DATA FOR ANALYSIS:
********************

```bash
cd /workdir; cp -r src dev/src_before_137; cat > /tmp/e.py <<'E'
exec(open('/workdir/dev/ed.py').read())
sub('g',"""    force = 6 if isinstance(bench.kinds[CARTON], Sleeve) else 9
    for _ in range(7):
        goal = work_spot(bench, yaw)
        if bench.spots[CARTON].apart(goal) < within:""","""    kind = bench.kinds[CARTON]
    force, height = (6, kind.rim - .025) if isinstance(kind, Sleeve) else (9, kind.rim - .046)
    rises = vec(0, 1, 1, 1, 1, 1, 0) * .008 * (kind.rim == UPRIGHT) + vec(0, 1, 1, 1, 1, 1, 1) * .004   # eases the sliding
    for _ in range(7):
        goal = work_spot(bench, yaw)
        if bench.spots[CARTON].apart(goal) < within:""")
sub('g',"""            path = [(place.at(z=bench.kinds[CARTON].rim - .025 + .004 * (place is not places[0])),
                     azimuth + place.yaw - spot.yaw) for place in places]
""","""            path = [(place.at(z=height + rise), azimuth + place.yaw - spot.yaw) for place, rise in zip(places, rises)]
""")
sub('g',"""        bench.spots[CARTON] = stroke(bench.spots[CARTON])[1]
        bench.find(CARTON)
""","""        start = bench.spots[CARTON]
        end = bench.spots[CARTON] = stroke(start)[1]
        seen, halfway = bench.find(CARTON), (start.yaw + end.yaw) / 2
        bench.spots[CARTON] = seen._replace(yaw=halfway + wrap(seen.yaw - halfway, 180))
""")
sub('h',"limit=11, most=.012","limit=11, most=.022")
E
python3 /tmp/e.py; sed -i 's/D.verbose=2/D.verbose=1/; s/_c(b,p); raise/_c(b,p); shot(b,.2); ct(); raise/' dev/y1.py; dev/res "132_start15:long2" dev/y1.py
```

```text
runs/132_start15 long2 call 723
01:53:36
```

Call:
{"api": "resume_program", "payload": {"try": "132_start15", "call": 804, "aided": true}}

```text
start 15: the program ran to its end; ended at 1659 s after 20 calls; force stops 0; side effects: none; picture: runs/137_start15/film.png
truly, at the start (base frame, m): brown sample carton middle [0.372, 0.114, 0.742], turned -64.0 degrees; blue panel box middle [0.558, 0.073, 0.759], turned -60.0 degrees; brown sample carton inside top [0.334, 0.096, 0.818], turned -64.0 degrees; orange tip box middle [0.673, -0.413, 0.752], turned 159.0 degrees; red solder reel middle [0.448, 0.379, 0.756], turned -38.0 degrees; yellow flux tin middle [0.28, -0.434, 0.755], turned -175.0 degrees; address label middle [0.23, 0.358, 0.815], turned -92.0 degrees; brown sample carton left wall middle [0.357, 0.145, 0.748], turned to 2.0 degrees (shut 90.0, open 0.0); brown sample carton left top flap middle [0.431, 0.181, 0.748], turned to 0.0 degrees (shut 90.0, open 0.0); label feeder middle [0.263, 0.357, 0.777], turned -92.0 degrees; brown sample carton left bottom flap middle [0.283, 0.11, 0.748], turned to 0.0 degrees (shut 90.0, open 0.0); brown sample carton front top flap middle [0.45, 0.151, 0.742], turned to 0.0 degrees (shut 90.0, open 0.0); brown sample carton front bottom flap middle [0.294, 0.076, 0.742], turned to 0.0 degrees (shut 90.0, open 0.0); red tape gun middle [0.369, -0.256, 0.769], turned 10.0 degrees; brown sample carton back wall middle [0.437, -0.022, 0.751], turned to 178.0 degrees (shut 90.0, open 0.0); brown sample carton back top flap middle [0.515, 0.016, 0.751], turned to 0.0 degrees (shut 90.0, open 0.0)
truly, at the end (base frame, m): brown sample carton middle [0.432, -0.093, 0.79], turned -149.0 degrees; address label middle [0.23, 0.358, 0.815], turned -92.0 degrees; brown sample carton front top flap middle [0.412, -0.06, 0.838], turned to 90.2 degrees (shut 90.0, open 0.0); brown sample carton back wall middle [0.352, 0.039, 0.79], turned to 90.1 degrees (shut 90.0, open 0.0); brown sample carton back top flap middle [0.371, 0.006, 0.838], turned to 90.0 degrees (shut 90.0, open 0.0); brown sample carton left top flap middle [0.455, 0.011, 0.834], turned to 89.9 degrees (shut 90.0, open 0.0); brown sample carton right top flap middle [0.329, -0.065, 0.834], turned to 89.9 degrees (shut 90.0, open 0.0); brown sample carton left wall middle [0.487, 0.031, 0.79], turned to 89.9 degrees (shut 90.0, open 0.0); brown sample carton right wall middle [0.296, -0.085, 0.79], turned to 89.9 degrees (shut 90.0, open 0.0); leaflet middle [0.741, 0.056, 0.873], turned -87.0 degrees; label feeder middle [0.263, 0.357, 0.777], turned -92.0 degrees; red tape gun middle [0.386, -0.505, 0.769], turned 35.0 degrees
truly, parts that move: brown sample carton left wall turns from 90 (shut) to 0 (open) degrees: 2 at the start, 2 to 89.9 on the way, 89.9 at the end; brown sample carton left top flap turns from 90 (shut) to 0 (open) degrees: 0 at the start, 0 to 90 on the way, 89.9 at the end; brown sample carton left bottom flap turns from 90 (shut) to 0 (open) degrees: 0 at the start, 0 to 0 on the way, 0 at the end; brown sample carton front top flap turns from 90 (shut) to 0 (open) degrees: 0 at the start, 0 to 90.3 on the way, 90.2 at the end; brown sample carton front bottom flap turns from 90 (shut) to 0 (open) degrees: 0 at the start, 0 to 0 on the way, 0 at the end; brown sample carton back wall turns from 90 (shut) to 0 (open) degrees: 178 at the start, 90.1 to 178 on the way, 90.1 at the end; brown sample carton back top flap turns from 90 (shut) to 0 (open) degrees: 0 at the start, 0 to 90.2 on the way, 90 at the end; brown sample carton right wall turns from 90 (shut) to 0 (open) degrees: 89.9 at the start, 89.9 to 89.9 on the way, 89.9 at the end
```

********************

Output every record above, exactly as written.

```bash
cd /workdir; cp -r src dev/src_before_137; cat > /tmp/e.py <<'E'
exec(open('/workdir/dev/ed.py').read())
sub('g',"""    force = 6 if isinstance(bench.kinds[CARTON], Sleeve) else 9
    for _ in range(7):
        goal = work_spot(bench, yaw)
        if bench.spots[CARTON].apart(goal) < within:""","""    kind = bench.kinds[CARTON]
    force, height = (6, kind.rim - .025) if isinstance(kind, Sleeve) else (9, kind.rim - .046)
    rises = vec(0, 1, 1, 1, 1, 1, 0) * .008 * (kind.rim == UPRIGHT) + vec(0, 1, 1, 1, 1, 1, 1) * .004   # eases the sliding
    for _ in range(7):
        goal = work_spot(bench, yaw)
        if bench.spots[CARTON].apart(goal) < within:""")
sub('g',"""            path = [(place.at(z=bench.kinds[CARTON].rim - .025 + .004 * (place is not places[0])),
                     azimuth + place.yaw - spot.yaw) for place in places]
""","""            path = [(place.at(z=height + rise), azimuth + place.yaw - spot.yaw) for place, rise in zip(places, rises)]
""")
sub('g',"""        bench.spots[CARTON] = stroke(bench.spots[CARTON])[1]
        bench.find(CARTON)
""","""        start = bench.spots[CARTON]
        end = bench.spots[CARTON] = stroke(start)[1]
        seen, halfway = bench.find(CARTON), (start.yaw + end.yaw) / 2
        bench.spots[CARTON] = seen._replace(yaw=halfway + wrap(seen.yaw - halfway, 180))
""")
sub('h',"limit=11, most=.012","limit=11, most=.022")
E
python3 /tmp/e.py; sed -i 's/D.verbose=2/D.verbose=1/; s/_c(b,p); raise/_c(b,p); shot(b,.2); ct(); raise/' dev/y1.py; dev/res "132_start15:long2" dev/y1.py
```

```text
runs/132_start15 long2 call 723
01:53:36
```

Call:
{"api": "resume_program", "payload": {"try": "132_start15", "call": 804, "aided": true}}

```text
start 15: the program ran to its end; ended at 1659 s after 20 calls; force stops 0; side effects: none; picture: runs/137_start15/film.png
truly, at the start (base frame, m): brown sample carton middle [0.372, 0.114, 0.742], turned -64.0 degrees; blue panel box middle [0.558, 0.073, 0.759], turned -60.0 degrees; brown sample carton inside top [0.334, 0.096, 0.818], turned -64.0 degrees; orange tip box middle [0.673, -0.413, 0.752], turned 159.0 degrees; red solder reel middle [0.448, 0.379, 0.756], turned -38.0 degrees; yellow flux tin middle [0.28, -0.434, 0.755], turned -175.0 degrees; address label middle [0.23, 0.358, 0.815], turned -92.0 degrees; brown sample carton left wall middle [0.357, 0.145, 0.748], turned to 2.0 degrees (shut 90.0, open 0.0); brown sample carton left top flap middle [0.431, 0.181, 0.748], turned to 0.0 degrees (shut 90.0, open 0.0); label feeder middle [0.263, 0.357, 0.777], turned -92.0 degrees; brown sample carton left bottom flap middle [0.283, 0.11, 0.748], turned to 0.0 degrees (shut 90.0, open 0.0); brown sample carton front top flap middle [0.45, 0.151, 0.742], turned to 0.0 degrees (shut 90.0, open 0.0); brown sample carton front bottom flap middle [0.294, 0.076, 0.742], turned to 0.0 degrees (shut 90.0, open 0.0); red tape gun middle [0.369, -0.256, 0.769], turned 10.0 degrees; brown sample carton back wall middle [0.437, -0.022, 0.751], turned to 178.0 degrees (shut 90.0, open 0.0); brown sample carton back top flap middle [0.515, 0.016, 0.751], turned to 0.0 degrees (shut 90.0, open 0.0)
truly, at the end (base frame, m): brown sample carton middle [0.432, -0.093, 0.79], turned -149.0 degrees; address label middle [0.23, 0.358, 0.815], turned -92.0 degrees; brown sample carton front top flap middle [0.412, -0.06, 0.838], turned to 90.2 degrees (shut 90.0, open 0.0); brown sample carton back wall middle [0.352, 0.039, 0.79], turned to 90.1 degrees (shut 90.0, open 0.0); brown sample carton back top flap middle [0.371, 0.006, 0.838], turned to 90.0 degrees (shut 90.0, open 0.0); brown sample carton left top flap middle [0.455, 0.011, 0.834], turned to 89.9 degrees (shut 90.0, open 0.0); brown sample carton right top flap middle [0.329, -0.065, 0.834], turned to 89.9 degrees (shut 90.0, open 0.0); brown sample carton left wall middle [0.487, 0.031, 0.79], turned to 89.9 degrees (shut 90.0, open 0.0); brown sample carton right wall middle [0.296, -0.085, 0.79], turned to 89.9 degrees (shut 90.0, open 0.0); leaflet middle [0.741, 0.056, 0.873], turned -87.0 degrees; label feeder middle [0.263, 0.357, 0.777], turned -92.0 degrees; red tape gun middle [0.386, -0.505, 0.769], turned 35.0 degrees
truly, parts that move: brown sample carton left wall turns from 90 (shut) to 0 (open) degrees: 2 at the start, 2 to 89.9 on the way, 89.9 at the end; brown sample carton left top flap turns from 90 (shut) to 0 (open) degrees: 0 at the start, 0 to 90 on the way, 89.9 at the end; brown sample carton left bottom flap turns from 90 (shut) to 0 (open) degrees: 0 at the start, 0 to 0 on the way, 0 at the end; brown sample carton front top flap turns from 90 (shut) to 0 (open) degrees: 0 at the start, 0 to 90.3 on the way, 90.2 at the end; brown sample carton front bottom flap turns from 90 (shut) to 0 (open) degrees: 0 at the start, 0 to 0 on the way, 0 at the end; brown sample carton back wall turns from 90 (shut) to 0 (open) degrees: 178 at the start, 90.1 to 178 on the way, 90.1 at the end; brown sample carton back top flap turns from 90 (shut) to 0 (open) degrees: 0 at the start, 0 to 90.2 on the way, 90 at the end; brown sample carton right wall turns from 90 (shut) to 0 (open) degrees: 89.9 at the start, 89.9 to 89.9 on the way, 89.9 at the end
```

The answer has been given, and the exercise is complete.